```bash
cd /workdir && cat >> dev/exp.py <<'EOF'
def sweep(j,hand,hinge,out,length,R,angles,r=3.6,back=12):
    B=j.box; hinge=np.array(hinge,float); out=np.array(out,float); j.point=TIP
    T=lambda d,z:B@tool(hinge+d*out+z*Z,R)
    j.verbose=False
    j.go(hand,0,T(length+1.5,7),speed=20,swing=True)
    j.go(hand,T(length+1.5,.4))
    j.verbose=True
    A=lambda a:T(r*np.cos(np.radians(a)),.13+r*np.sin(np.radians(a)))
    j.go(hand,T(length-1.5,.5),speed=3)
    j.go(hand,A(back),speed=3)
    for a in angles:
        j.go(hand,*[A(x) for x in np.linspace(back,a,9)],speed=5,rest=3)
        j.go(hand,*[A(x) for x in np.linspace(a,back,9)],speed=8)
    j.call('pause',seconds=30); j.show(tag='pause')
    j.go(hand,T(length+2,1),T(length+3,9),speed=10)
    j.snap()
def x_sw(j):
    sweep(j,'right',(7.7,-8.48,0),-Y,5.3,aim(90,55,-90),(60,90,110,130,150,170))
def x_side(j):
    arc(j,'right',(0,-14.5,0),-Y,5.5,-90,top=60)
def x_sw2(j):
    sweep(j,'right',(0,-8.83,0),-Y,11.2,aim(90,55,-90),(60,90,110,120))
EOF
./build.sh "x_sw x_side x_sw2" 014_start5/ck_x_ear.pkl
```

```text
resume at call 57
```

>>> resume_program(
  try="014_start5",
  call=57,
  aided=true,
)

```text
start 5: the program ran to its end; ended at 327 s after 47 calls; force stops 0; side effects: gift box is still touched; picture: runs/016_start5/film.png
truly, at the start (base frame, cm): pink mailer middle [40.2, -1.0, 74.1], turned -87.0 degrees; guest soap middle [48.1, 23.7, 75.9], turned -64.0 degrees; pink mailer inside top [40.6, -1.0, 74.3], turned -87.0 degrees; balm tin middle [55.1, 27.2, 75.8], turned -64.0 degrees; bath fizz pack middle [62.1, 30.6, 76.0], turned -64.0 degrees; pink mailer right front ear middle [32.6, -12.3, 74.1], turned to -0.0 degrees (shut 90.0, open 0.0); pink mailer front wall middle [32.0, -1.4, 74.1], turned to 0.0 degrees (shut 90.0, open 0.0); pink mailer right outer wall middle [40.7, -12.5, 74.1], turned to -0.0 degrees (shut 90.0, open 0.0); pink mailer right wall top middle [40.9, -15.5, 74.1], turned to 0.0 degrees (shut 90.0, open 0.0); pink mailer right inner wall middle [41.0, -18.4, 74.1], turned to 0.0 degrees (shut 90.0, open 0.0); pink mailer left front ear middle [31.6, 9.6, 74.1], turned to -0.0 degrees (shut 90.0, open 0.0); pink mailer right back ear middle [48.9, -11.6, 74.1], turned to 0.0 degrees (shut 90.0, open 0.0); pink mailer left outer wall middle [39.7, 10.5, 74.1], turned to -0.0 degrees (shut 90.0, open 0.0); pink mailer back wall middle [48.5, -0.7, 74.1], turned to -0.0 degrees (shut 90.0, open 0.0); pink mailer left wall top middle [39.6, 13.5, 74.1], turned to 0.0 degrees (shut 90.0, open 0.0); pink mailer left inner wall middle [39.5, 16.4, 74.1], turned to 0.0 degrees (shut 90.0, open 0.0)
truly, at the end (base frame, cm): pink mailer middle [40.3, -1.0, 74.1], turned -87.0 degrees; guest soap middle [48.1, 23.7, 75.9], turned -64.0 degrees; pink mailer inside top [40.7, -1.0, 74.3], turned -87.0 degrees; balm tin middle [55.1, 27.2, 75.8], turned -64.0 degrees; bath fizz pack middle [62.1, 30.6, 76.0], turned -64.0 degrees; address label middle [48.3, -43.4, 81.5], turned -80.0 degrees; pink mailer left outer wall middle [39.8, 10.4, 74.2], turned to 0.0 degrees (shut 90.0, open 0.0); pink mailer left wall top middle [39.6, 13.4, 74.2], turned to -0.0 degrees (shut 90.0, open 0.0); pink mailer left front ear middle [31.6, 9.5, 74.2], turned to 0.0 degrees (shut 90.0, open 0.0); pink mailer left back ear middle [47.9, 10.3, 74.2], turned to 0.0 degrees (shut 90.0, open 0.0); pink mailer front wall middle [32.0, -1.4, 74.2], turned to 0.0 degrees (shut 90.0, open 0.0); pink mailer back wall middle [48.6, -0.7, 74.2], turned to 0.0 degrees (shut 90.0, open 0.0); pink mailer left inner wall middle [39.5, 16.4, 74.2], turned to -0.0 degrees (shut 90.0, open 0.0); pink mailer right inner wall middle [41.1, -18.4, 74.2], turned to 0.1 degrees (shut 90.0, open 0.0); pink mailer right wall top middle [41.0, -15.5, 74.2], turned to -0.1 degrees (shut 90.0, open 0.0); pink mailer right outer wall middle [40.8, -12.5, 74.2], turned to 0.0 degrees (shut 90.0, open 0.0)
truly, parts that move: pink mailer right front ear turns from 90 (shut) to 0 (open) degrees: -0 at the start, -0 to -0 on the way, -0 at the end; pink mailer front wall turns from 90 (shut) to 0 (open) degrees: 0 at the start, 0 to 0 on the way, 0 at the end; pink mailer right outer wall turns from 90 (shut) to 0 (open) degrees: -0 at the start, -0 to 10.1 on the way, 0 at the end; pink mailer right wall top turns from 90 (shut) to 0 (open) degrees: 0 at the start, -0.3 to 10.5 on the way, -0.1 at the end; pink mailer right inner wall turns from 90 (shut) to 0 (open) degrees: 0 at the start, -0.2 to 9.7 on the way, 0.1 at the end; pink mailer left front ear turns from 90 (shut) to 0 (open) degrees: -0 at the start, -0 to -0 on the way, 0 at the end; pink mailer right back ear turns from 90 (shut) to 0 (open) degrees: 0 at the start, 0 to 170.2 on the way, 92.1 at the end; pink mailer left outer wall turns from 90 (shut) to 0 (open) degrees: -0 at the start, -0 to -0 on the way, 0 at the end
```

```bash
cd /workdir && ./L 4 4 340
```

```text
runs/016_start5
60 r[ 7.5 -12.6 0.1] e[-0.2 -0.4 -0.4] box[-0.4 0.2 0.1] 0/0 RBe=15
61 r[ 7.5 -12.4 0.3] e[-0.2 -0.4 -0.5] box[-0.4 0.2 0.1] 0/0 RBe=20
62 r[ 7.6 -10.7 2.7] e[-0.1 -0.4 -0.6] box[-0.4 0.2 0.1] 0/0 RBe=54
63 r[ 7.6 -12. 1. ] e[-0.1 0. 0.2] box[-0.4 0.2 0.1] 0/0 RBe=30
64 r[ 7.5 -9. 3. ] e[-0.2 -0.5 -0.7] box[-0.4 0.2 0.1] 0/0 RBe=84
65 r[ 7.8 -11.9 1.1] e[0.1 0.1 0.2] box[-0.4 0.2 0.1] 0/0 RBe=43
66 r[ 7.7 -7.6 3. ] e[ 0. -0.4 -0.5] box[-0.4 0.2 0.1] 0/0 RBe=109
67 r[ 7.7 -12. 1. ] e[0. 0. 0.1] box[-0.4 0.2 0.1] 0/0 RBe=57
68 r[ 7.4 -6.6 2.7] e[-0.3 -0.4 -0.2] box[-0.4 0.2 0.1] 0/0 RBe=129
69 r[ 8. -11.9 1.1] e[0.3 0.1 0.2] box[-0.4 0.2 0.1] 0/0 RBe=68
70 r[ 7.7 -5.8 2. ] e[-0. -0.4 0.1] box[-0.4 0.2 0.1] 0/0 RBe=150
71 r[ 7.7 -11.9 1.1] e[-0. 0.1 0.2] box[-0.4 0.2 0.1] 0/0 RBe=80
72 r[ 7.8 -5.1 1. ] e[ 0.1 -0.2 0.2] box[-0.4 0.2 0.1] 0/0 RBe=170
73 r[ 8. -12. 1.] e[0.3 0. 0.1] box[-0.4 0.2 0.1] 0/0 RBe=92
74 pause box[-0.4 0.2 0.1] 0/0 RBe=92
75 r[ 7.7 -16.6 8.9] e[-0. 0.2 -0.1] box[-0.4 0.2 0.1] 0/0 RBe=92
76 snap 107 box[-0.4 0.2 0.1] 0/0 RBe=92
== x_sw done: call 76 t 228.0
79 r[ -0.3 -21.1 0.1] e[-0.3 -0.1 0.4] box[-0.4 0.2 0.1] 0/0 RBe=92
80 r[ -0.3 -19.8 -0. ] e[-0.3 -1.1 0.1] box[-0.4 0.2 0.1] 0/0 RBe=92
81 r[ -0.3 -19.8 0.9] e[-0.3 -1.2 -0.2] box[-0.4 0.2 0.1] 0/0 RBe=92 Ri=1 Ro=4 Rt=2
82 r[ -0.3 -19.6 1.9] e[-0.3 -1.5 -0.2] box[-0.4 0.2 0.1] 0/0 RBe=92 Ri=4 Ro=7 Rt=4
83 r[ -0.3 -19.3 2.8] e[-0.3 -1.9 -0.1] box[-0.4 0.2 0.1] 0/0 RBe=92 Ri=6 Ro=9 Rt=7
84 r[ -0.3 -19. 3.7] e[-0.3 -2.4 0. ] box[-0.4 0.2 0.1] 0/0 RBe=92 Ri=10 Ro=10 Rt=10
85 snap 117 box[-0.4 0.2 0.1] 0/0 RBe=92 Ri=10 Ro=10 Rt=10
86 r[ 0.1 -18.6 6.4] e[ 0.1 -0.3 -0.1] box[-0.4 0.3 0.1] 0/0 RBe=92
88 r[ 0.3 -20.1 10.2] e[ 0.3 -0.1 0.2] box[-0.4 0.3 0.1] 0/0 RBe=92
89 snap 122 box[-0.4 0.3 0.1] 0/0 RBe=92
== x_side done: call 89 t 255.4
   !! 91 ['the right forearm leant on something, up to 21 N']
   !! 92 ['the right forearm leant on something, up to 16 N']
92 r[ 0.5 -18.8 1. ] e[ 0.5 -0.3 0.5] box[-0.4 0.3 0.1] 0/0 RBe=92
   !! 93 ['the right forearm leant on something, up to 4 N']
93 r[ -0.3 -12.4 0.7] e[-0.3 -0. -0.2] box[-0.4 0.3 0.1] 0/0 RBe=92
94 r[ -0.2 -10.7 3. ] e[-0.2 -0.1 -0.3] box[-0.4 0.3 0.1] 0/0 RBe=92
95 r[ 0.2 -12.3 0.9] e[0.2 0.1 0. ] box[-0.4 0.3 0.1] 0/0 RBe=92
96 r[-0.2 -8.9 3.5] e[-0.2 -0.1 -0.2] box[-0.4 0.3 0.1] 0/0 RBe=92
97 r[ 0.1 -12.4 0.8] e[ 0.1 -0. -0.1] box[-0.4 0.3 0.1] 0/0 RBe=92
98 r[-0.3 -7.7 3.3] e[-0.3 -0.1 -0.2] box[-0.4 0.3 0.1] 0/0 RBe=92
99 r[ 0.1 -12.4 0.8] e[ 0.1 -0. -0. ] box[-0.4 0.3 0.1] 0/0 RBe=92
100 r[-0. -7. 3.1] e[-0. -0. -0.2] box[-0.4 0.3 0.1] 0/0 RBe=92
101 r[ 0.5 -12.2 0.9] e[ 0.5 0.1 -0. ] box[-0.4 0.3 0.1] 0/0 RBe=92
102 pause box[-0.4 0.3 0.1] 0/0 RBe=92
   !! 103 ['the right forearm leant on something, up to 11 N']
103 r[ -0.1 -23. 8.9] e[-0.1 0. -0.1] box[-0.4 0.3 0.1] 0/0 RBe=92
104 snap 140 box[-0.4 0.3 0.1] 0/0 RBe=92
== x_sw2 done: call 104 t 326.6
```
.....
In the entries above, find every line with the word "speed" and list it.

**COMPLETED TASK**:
    j.go(hand,0,T(length+1.5,7),speed=20,swing=True)
    j.go(hand,T(length-1.5,.5),speed=3)
    j.go(hand,A(back),speed=3)
        j.go(hand,*[A(x) for x in np.linspace(back,a,9)],speed=5,rest=3)
        j.go(hand,*[A(x) for x in np.linspace(a,back,9)],speed=8)
    j.go(hand,T(length+2,1),T(length+3,9),speed=10)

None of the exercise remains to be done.